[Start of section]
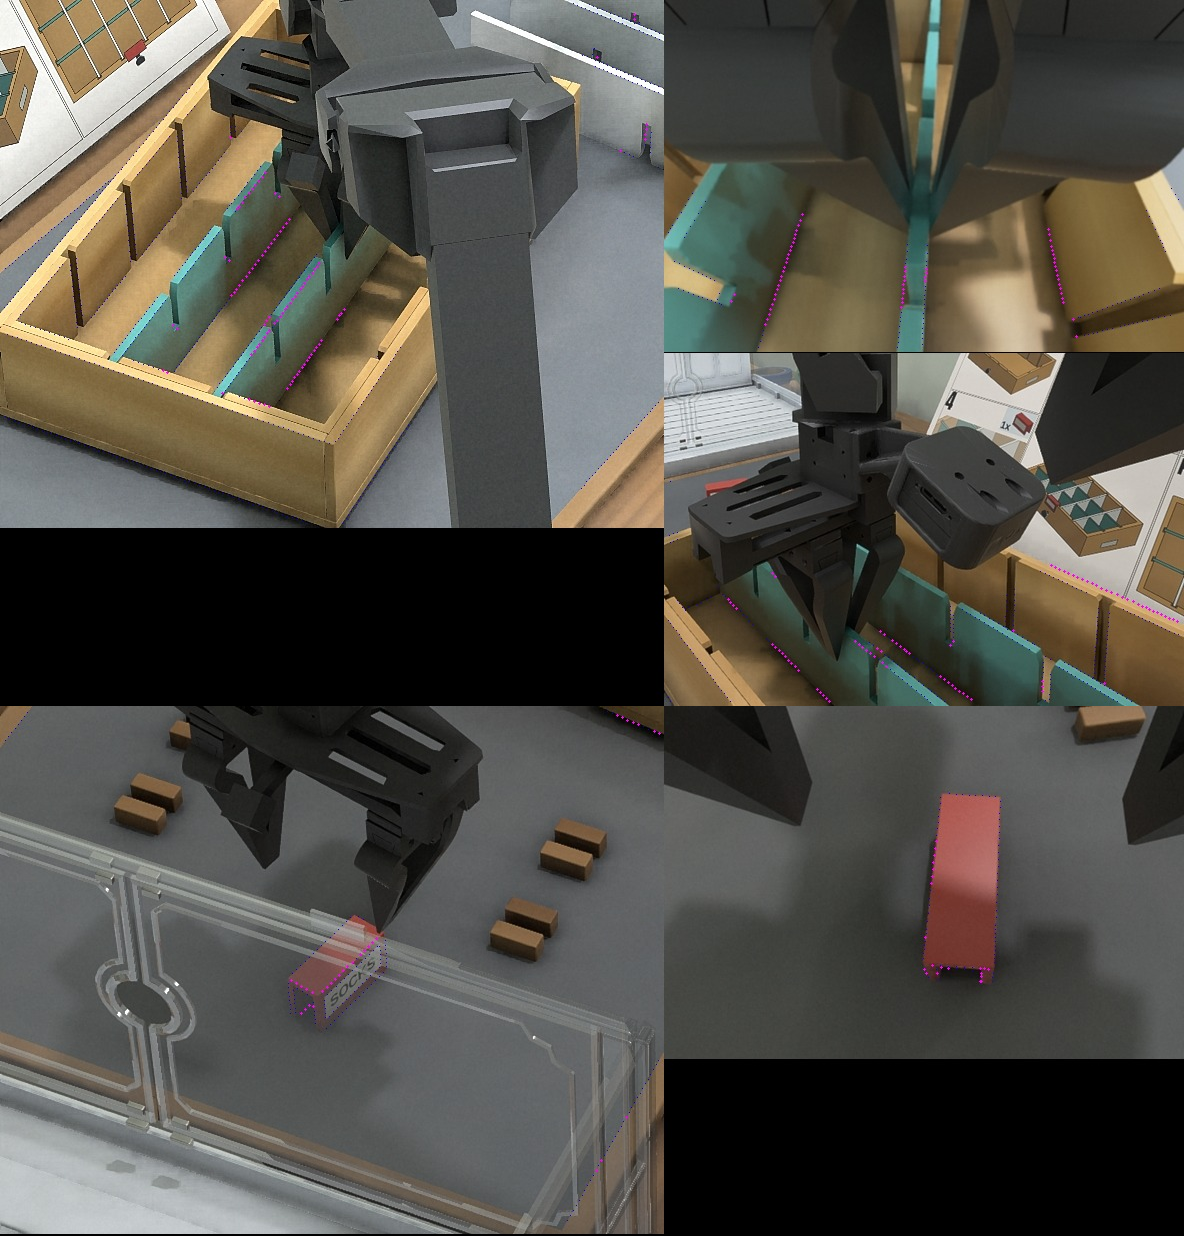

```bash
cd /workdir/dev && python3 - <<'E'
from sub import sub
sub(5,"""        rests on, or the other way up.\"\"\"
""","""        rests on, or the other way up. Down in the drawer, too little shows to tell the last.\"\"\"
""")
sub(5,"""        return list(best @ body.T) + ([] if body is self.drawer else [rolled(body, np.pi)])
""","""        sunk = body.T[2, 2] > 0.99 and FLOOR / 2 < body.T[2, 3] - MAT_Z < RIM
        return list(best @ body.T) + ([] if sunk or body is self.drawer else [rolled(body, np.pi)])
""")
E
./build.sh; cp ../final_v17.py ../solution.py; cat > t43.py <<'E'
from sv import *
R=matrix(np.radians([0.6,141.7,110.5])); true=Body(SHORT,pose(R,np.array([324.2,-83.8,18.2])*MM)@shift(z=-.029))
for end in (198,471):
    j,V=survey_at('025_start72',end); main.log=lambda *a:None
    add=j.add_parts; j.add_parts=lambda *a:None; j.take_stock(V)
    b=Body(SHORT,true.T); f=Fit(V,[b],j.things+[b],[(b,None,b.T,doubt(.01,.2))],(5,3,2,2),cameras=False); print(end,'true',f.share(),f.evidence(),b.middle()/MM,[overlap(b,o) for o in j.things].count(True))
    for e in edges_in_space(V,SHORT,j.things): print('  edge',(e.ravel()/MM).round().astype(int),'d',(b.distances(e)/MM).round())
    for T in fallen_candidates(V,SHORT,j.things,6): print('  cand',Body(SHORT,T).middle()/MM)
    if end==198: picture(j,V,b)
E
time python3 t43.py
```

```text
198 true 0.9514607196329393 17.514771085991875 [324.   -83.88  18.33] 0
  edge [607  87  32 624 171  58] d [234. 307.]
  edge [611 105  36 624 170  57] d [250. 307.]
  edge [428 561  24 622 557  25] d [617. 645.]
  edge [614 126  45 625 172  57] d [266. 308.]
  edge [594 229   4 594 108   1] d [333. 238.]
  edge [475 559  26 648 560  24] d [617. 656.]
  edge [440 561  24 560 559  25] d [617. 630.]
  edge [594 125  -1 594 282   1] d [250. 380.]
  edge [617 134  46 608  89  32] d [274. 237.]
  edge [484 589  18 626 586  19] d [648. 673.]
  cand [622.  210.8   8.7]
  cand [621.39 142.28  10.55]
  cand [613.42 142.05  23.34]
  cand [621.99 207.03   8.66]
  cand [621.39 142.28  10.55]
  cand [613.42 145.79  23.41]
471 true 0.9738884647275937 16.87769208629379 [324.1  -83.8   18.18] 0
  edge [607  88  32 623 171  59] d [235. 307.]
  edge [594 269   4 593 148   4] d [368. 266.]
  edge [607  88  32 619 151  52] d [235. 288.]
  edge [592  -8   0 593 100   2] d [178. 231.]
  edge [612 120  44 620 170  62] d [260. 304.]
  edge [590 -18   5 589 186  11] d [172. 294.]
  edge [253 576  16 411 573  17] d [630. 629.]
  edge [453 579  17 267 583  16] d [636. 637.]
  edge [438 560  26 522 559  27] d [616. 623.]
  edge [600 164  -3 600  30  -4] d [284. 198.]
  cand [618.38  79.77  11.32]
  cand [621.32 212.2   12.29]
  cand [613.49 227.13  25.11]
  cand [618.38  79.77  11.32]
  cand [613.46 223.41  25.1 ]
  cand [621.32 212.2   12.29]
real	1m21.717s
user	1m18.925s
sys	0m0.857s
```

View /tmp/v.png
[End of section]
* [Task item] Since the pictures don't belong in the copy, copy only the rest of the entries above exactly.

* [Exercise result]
```bash
cd /workdir/dev && python3 - <<'E'
from sub import sub
sub(5,"""        rests on, or the other way up.\"\"\"
""","""        rests on, or the other way up. Down in the drawer, too little shows to tell the last.\"\"\"
""")
sub(5,"""        return list(best @ body.T) + ([] if body is self.drawer else [rolled(body, np.pi)])
""","""        sunk = body.T[2, 2] > 0.99 and FLOOR / 2 < body.T[2, 3] - MAT_Z < RIM
        return list(best @ body.T) + ([] if sunk or body is self.drawer else [rolled(body, np.pi)])
""")
E
./build.sh; cp ../final_v17.py ../solution.py; cat > t43.py <<'E'
from sv import *
R=matrix(np.radians([0.6,141.7,110.5])); true=Body(SHORT,pose(R,np.array([324.2,-83.8,18.2])*MM)@shift(z=-.029))
for end in (198,471):
    j,V=survey_at('025_start72',end); main.log=lambda *a:None
    add=j.add_parts; j.add_parts=lambda *a:None; j.take_stock(V)
    b=Body(SHORT,true.T); f=Fit(V,[b],j.things+[b],[(b,None,b.T,doubt(.01,.2))],(5,3,2,2),cameras=False); print(end,'true',f.share(),f.evidence(),b.middle()/MM,[overlap(b,o) for o in j.things].count(True))
    for e in edges_in_space(V,SHORT,j.things): print('  edge',(e.ravel()/MM).round().astype(int),'d',(b.distances(e)/MM).round())
    for T in fallen_candidates(V,SHORT,j.things,6): print('  cand',Body(SHORT,T).middle()/MM)
    if end==198: picture(j,V,b)
E
time python3 t43.py
```

```text
198 true 0.9514607196329393 17.514771085991875 [324.   -83.88  18.33] 0
  edge [607  87  32 624 171  58] d [234. 307.]
  edge [611 105  36 624 170  57] d [250. 307.]
  edge [428 561  24 622 557  25] d [617. 645.]
  edge [614 126  45 625 172  57] d [266. 308.]
  edge [594 229   4 594 108   1] d [333. 238.]
  edge [475 559  26 648 560  24] d [617. 656.]
  edge [440 561  24 560 559  25] d [617. 630.]
  edge [594 125  -1 594 282   1] d [250. 380.]
  edge [617 134  46 608  89  32] d [274. 237.]
  edge [484 589  18 626 586  19] d [648. 673.]
  cand [622.  210.8   8.7]
  cand [621.39 142.28  10.55]
  cand [613.42 142.05  23.34]
  cand [621.99 207.03   8.66]
  cand [621.39 142.28  10.55]
  cand [613.42 145.79  23.41]
471 true 0.9738884647275937 16.87769208629379 [324.1  -83.8   18.18] 0
  edge [607  88  32 623 171  59] d [235. 307.]
  edge [594 269   4 593 148   4] d [368. 266.]
  edge [607  88  32 619 151  52] d [235. 288.]
  edge [592  -8   0 593 100   2] d [178. 231.]
  edge [612 120  44 620 170  62] d [260. 304.]
  edge [590 -18   5 589 186  11] d [172. 294.]
  edge [253 576  16 411 573  17] d [630. 629.]
  edge [453 579  17 267 583  16] d [636. 637.]
  edge [438 560  26 522 559  27] d [616. 623.]
  edge [600 164  -3 600  30  -4] d [284. 198.]
  cand [618.38  79.77  11.32]
  cand [621.32 212.2   12.29]
  cand [613.49 227.13  25.11]
  cand [618.38  79.77  11.32]
  cand [613.46 223.41  25.1 ]
  cand [621.32 212.2   12.29]
real	1m21.717s
user	1m18.925s
sys	0m0.857s
```

View /tmp/v.png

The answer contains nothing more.